In the 14th century, when bubonic plague wiped out one-third of Europe, physicians wore clothing filled with lavender and
other spices, carried pomanders studded with cloves and hung garlic around their neck to ward off disease. Perfumers were said to have the
highest survival rates, attributed to the healing characteristics of plants and oils.
The Renaissance, as well as the travels of explorers and expanded trade, gave rise to new aromas and increased the demand
for knowledge. As people migrated across Europe, they spread knowledge about the benefits of their native herbs. Many of the royalty at that
time wore perfumes consistent with their moods.

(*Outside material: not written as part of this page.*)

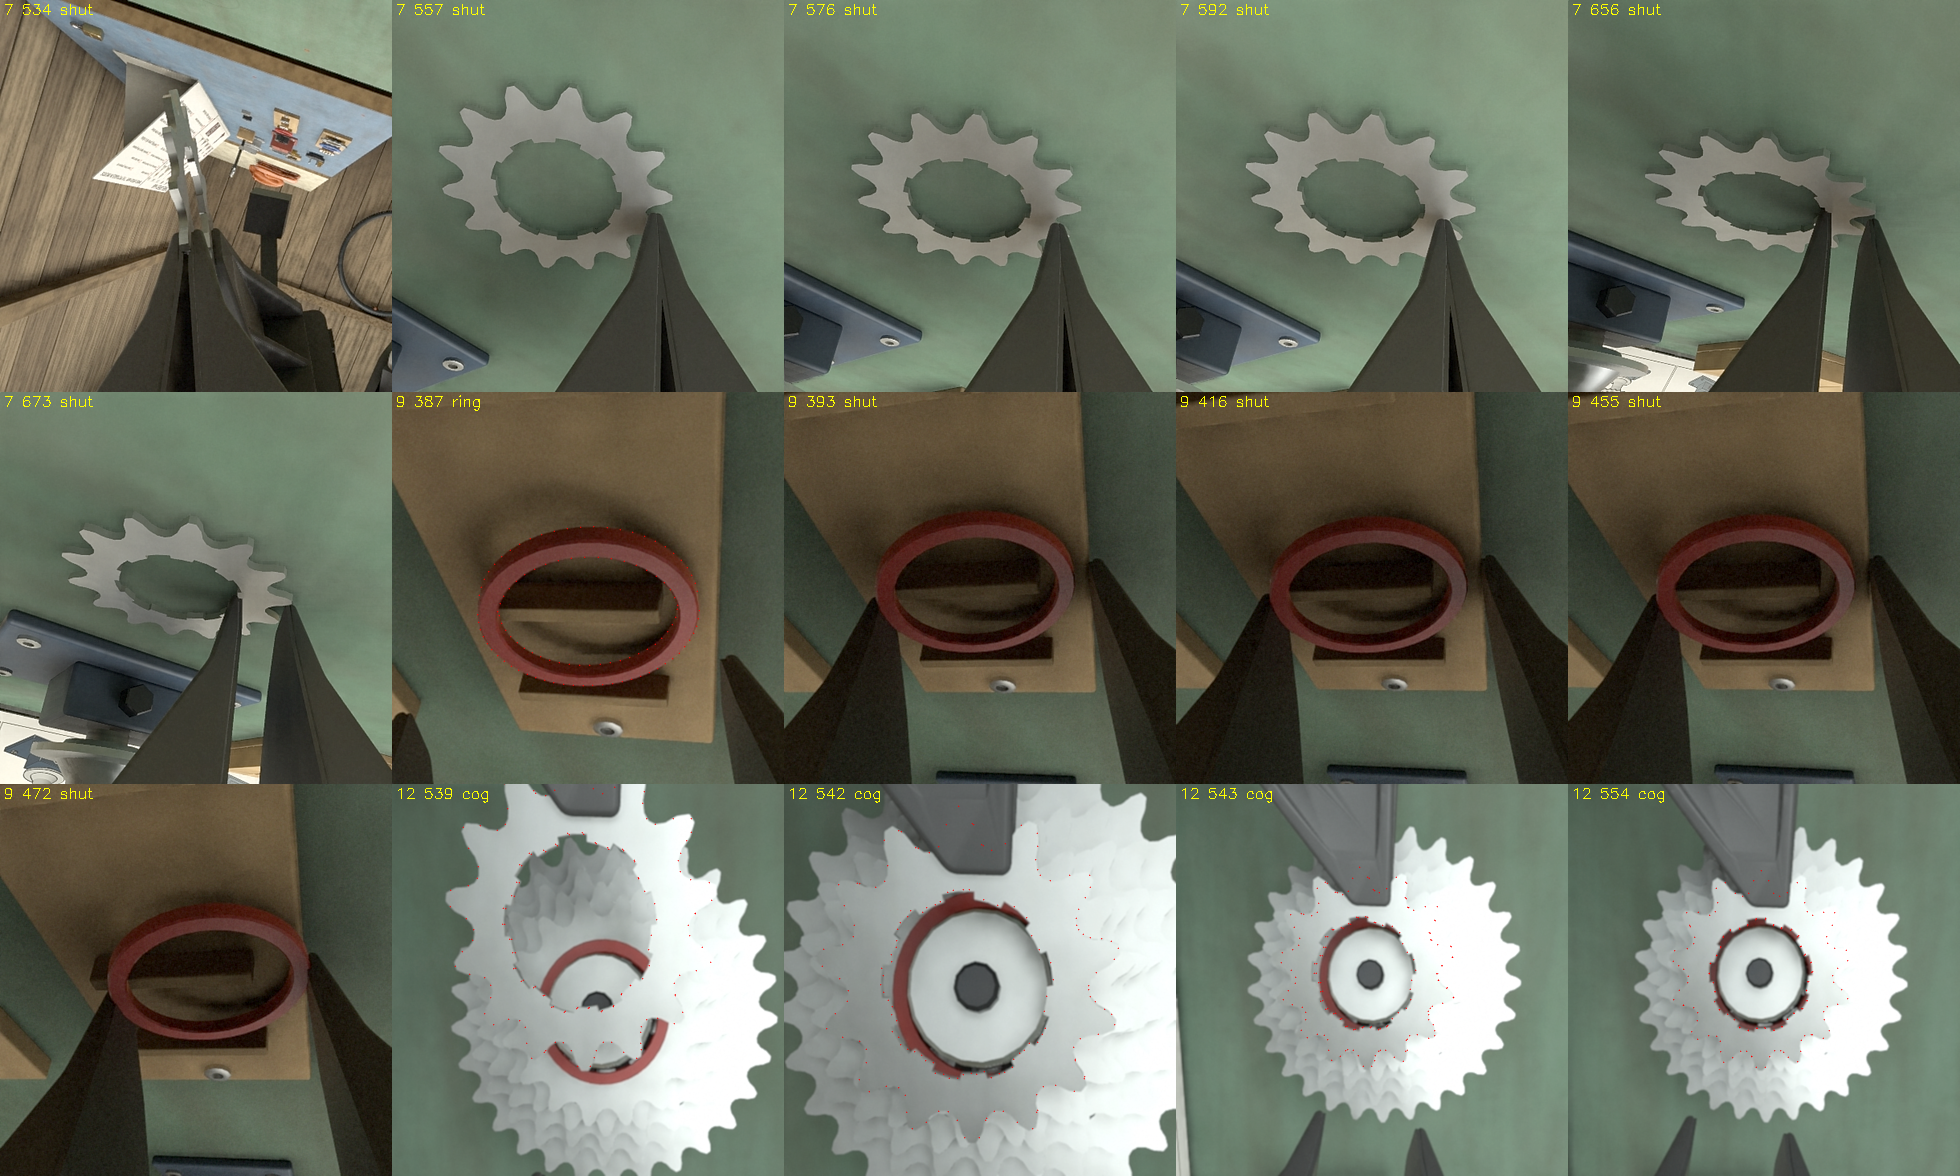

By the end of the 18th century, the use of oils declined with the advent of synthetic drugs although at that point they were
used mostly for the pleasure of the scent. By the beginning of the 20th century, the value of essential oils came to the fore once more when
two French doctors, René Gattefosse and Jean Valnet, discovered their healing properties for both physical and mental disorders - validating
many of the findings of the ancients.
In the 1960s, Marguerite Maury developed personal fragrance complexes specifically for individual patients, thus creating
the science of aromatherapy. She set up the first aromatherapy clinics in Europe. In the
"me" decade of the 1980s, stress was handled with overindulgence, psychotherapy and aerobics. In the 1990s, relief is sought in yoga, organic
food, holistic therapies and, above all, aromatherapy.
Today, aromatherapy is used increasingly to help individuals cope with the stresses of millennial life, as a response to:
- interest in alternative forms of medicine and mood-altering properties;
- awareness of therapeutic benefits, leading to frequent use;
- desire for stress relief/wellness;
- satisfaction with/multiple benefits (smells good/good for you);
- continued desire for natural products.